Europäischen Union (EU-Konvent) neue WTO-Verträge nur noch mit der Europäischen
Union abgeschlossen werden und somit die Abkommen nicht mehr von den nationalen
Parlamenten ratifiziert werden müssen?

14.      Dr. Hannes Farnleitner, als Bundesminister für wirtschaftliche Angelegenheiten Ihr
Amtsvorgänger, setzte sich laut seinen eigenen Aussagen für die Beachtung von
Sozialklauseln (ILO-Kernarbeitsnormen) durch die WTO-Abkommen ein.

a. Welche Schritte setzen Sie, um die Beachtung der Kernarbeitsnormen durch die WTO-
Abkommen rechtsverbindlich zu verankern?


b. Was tun Sie bzw. die Kommission der Europäischen Union, um das neue WTO-
Mitglied China von einer rechtsverbindlichen Beachtung der ILO-Kernarbeitsnormen
durch die WTO-Abkommen zu überzeugen?

15.      Welche Positionen vertritt die Bundesregierung im Rahmen der Koordinierung der
europäischen Verhandlungsposition im Ausschuss Art 133 hinsichtlich des
Gesundheitswesens, und wie begründet sie diese?

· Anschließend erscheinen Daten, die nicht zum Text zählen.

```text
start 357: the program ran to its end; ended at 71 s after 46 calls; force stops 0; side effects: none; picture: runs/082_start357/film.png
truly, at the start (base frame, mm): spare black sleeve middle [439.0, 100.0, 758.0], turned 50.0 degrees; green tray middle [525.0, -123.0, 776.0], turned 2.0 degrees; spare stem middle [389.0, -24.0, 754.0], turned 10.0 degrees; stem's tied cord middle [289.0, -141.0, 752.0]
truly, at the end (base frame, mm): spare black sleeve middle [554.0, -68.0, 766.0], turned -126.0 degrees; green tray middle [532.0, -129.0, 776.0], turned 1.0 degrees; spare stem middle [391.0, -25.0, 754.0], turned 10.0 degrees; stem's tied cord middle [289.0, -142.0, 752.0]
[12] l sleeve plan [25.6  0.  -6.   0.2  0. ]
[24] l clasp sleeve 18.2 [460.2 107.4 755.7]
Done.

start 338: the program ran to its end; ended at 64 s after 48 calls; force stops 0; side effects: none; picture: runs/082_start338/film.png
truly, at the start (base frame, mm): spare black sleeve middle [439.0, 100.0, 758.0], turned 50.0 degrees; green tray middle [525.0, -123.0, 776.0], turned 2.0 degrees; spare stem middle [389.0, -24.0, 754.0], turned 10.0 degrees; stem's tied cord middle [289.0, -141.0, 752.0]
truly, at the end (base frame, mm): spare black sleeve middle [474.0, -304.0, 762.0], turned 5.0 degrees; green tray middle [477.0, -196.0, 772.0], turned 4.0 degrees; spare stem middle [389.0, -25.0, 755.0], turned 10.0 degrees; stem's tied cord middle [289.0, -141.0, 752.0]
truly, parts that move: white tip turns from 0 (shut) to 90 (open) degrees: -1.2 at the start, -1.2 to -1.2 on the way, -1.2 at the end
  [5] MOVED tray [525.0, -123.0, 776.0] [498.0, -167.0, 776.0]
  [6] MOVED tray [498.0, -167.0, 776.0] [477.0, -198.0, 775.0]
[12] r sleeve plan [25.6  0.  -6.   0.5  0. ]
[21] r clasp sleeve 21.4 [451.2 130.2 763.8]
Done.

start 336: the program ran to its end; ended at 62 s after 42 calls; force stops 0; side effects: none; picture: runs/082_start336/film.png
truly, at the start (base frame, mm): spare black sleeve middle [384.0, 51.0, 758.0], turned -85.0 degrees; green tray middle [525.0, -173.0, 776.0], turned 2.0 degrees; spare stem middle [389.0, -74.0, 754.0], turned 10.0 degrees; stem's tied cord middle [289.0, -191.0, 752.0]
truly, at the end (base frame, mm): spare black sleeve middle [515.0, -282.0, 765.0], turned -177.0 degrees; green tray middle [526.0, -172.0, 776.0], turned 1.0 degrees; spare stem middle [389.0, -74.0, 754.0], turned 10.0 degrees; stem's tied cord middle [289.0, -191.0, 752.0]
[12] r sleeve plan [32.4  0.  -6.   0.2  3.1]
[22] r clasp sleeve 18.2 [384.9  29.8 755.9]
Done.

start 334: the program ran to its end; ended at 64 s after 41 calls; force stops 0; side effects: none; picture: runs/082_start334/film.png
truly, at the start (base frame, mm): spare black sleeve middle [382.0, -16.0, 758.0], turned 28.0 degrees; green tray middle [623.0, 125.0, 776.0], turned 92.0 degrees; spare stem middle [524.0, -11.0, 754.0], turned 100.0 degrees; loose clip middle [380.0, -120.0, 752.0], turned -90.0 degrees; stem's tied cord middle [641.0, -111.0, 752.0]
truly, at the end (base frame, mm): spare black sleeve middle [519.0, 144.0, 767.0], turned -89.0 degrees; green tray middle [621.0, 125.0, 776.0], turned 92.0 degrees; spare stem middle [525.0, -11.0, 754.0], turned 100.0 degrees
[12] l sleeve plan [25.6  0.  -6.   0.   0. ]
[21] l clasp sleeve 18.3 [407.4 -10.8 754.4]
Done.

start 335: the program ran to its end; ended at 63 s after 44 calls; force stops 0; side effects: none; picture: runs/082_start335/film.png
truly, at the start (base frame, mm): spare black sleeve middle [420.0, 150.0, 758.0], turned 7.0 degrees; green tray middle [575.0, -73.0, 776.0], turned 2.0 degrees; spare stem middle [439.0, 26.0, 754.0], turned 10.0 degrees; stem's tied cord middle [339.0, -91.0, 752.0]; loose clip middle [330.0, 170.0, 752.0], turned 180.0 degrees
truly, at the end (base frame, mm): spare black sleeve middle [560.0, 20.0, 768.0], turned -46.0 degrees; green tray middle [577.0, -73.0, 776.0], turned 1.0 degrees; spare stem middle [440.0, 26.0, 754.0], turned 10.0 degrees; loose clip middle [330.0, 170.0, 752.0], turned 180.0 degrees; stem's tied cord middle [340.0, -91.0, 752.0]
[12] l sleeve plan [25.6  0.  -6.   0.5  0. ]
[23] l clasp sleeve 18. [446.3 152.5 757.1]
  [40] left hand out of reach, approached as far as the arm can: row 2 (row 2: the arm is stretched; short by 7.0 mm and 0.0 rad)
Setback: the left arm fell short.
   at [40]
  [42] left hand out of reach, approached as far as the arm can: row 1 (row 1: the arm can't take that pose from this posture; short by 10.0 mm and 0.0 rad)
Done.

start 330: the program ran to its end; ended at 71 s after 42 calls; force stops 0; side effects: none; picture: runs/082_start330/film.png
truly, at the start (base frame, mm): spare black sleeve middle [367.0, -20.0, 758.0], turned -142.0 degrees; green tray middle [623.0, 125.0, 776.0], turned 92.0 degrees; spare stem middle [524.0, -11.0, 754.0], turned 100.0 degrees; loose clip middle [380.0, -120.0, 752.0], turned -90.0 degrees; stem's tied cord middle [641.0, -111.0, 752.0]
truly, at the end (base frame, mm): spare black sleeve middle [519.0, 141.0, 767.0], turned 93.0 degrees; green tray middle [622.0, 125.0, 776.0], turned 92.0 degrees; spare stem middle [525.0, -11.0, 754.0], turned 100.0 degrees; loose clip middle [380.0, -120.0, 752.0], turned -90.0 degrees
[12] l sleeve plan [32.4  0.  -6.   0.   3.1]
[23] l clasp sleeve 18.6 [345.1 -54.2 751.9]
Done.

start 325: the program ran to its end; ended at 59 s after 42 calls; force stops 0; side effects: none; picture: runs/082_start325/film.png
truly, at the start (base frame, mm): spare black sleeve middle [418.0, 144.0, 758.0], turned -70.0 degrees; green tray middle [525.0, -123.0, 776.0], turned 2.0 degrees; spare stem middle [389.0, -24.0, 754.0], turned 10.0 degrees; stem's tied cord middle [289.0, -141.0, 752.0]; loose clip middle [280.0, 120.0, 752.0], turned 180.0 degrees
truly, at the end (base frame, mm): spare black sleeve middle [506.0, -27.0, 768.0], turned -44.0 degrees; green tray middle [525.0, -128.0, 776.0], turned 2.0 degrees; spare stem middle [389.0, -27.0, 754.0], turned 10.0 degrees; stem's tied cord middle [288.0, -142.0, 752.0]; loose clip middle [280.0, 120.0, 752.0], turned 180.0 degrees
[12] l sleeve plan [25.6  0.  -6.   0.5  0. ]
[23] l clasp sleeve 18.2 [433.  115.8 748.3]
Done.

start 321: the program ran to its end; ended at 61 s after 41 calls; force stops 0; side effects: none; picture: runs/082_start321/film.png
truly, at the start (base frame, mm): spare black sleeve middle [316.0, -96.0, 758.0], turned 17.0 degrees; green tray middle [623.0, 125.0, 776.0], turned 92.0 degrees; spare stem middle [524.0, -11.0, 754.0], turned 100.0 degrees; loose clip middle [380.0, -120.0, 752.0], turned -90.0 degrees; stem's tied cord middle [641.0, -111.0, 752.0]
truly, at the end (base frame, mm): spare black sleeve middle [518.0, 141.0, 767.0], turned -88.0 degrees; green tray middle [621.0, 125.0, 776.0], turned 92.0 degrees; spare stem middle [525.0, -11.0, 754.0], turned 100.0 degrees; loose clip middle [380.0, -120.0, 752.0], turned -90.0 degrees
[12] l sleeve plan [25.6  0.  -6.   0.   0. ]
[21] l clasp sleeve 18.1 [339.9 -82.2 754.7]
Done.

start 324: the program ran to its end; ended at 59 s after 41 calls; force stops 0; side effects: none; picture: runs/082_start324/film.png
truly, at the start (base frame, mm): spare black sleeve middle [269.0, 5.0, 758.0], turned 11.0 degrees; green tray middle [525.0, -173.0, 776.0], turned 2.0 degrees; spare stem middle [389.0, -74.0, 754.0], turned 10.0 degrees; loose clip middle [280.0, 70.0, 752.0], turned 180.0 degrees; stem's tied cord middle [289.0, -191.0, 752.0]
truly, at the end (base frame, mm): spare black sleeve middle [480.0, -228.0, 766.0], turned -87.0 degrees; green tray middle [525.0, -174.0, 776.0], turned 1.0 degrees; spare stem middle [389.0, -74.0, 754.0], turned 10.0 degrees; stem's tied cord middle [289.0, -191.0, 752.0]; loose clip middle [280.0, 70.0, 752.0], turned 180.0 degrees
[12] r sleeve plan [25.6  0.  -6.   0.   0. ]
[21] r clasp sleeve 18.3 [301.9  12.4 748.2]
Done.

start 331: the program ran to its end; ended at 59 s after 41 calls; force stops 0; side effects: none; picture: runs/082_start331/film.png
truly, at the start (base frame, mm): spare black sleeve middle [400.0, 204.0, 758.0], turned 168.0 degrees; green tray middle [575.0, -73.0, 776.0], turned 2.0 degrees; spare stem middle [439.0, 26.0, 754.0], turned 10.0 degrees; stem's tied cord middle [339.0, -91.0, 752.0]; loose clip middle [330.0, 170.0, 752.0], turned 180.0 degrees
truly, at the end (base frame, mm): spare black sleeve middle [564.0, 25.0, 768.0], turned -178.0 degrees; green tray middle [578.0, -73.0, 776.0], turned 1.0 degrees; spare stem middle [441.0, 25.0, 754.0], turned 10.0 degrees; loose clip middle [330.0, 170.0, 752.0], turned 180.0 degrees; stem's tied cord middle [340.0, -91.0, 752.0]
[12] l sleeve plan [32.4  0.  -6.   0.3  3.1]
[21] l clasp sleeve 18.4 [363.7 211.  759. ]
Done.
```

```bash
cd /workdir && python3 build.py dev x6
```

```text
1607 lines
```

Liegen Forderungen sowie Bedenken
für den Bereich des Gesundheitswesens von anderen Ländern vor, wenn ja, welche?

16.      Welche konkreten Schritte sind von der Bundesregierung geplant, um Parlament,

Sozialpartner, und Nichtregierungsorganisationen in die “request-offer" Identifizierung
und die Verhandlungen mit einzubeziehen, bevor im Juni 2002 bzw. im März 2003 eine
endgültige Vorlage bei der WTO erfolgt?

17.     Das Europäische Parlament hat in einer Entschließung zur öffentlichen Daseinsvorsorge
die EU Kommission aufgefordert, “im Rahmen der WTO Verhandlungen Klarstellungen
bei einigen Bestimmungen des Abkommens über den Handel mit Dienstleistungen (GATS)
verlangen zu müssen, um deutlich zu machen, dass die WTO Regeln das Recht der
Mitgliedsstaaten, die Leistungen der Daseinsvorsorge zu reglementieren und diesen
Bereich einzugreifen, nicht beeinträchtigen. " Welche Haltung hat die österreichische
Bundesregierung zu dieser Forderung? Welche Klarstellungen sind aus Sicht der
Bundesregierung notwendig, und warum?